To make a long story short: 'Disa' is the scientific name of both a
butterfly and an orchid, Erebia disa (Thunberg, 1791) and Disa uniflora (Bergius,
1767). The insect and the flower were named by two Swedish or more precisely
Uppsala naturalists who with this choice of name independently honored a
mythical figure of local renown, Queen Disa of Uppsala in Svealand, the title
character of the first Swedish play, by Messenius, for a time annually performed by
Uppsala students. Kinbote may have been oblivious to this derivation, but
Nabokov certainly was not. There is a strong hint in 'Pale Fire' that 'Disa' is
indeed a reference to that Scandinavian butterfly: the next entry in
Kinbote's index is 'Embla,' a Zemblan town, and that is another figure of
Scandinavian mythology (the first woman) as well as another Erebia butterfly, also
named by Thunberg in the same year and closely related to Erebia disa; their
habitat overlaps.

There even is a special point to the reference to Queen Disa which nobody so
far seems to have noticed. Disa was famous as a clever and good queen. Her
fame rested mainly on a piece of advice she had given the king. In fact it
had seemed so ingenious to him that it made him marry her though she was
only a village mayor's daughter. During a time of desperate famine, an Uppsala
"thing" had decided to have the old and the sick killed. Disa suggested a
way to to avoid this severe measure: instead of killing them, to send them
away to Norrland (the north of today's Sweden). Her advice was accepted, parts
of the population were deported to Norrland, and the chances of those
remaining to survive the famine were again on the rise.
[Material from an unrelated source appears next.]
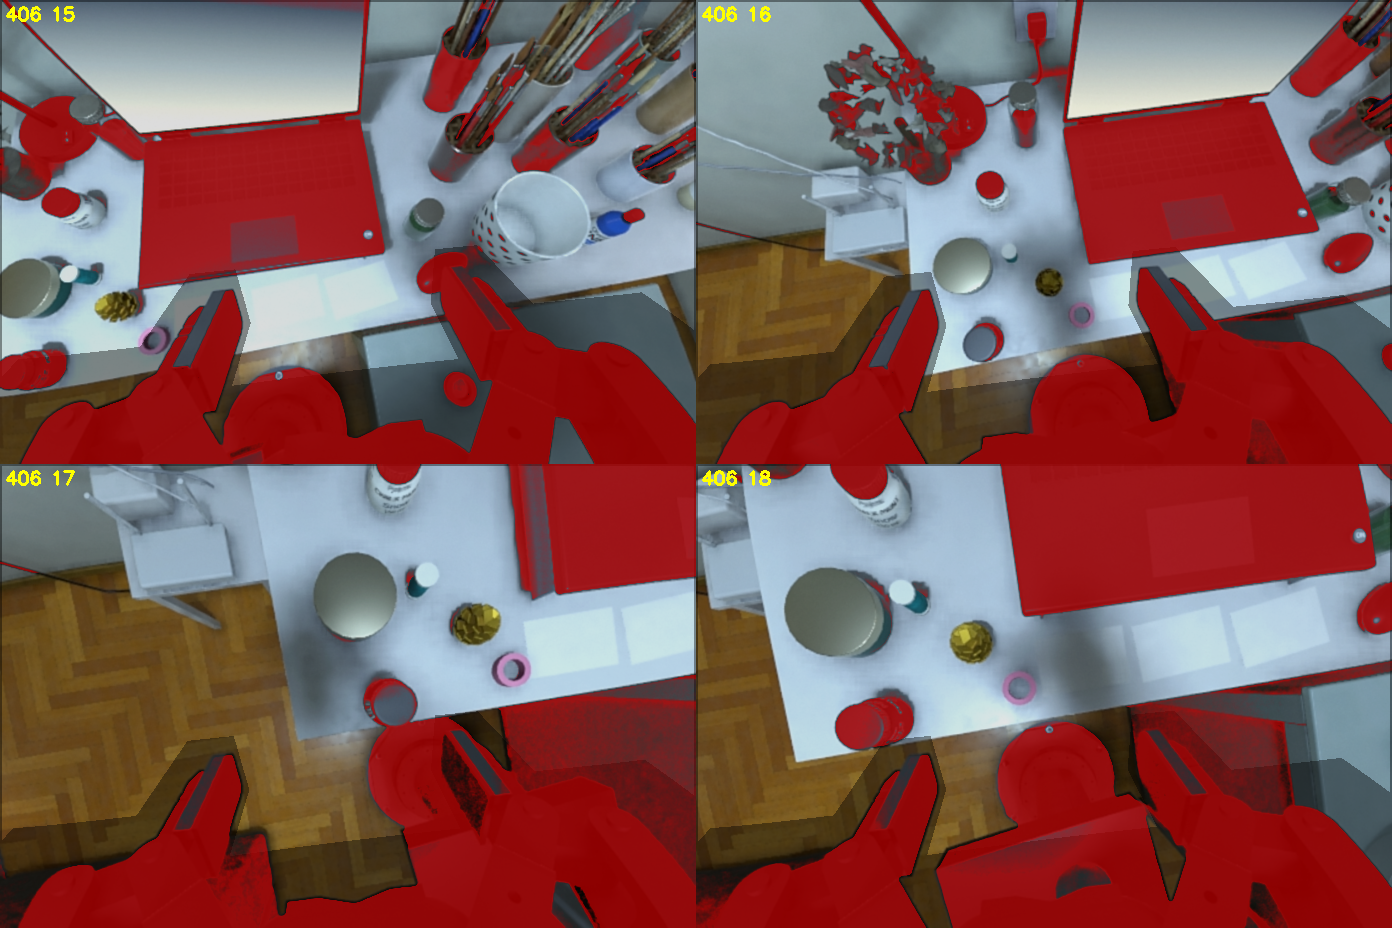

Now if this ever happened in reality, the chances of the old and sick to
survive in wild, cold and dark Norrland would have been very small, and sending
them there would have been just another way of sentencing them to death. But
not if in the place of Norrland there would have been kindly Zembla, as
Kinbote's tales suggest! In this case everybody might have survived, the deportees
would have become Zembla's first settlers, and clever Queen Disa would have
been a kind of founding patron of this country.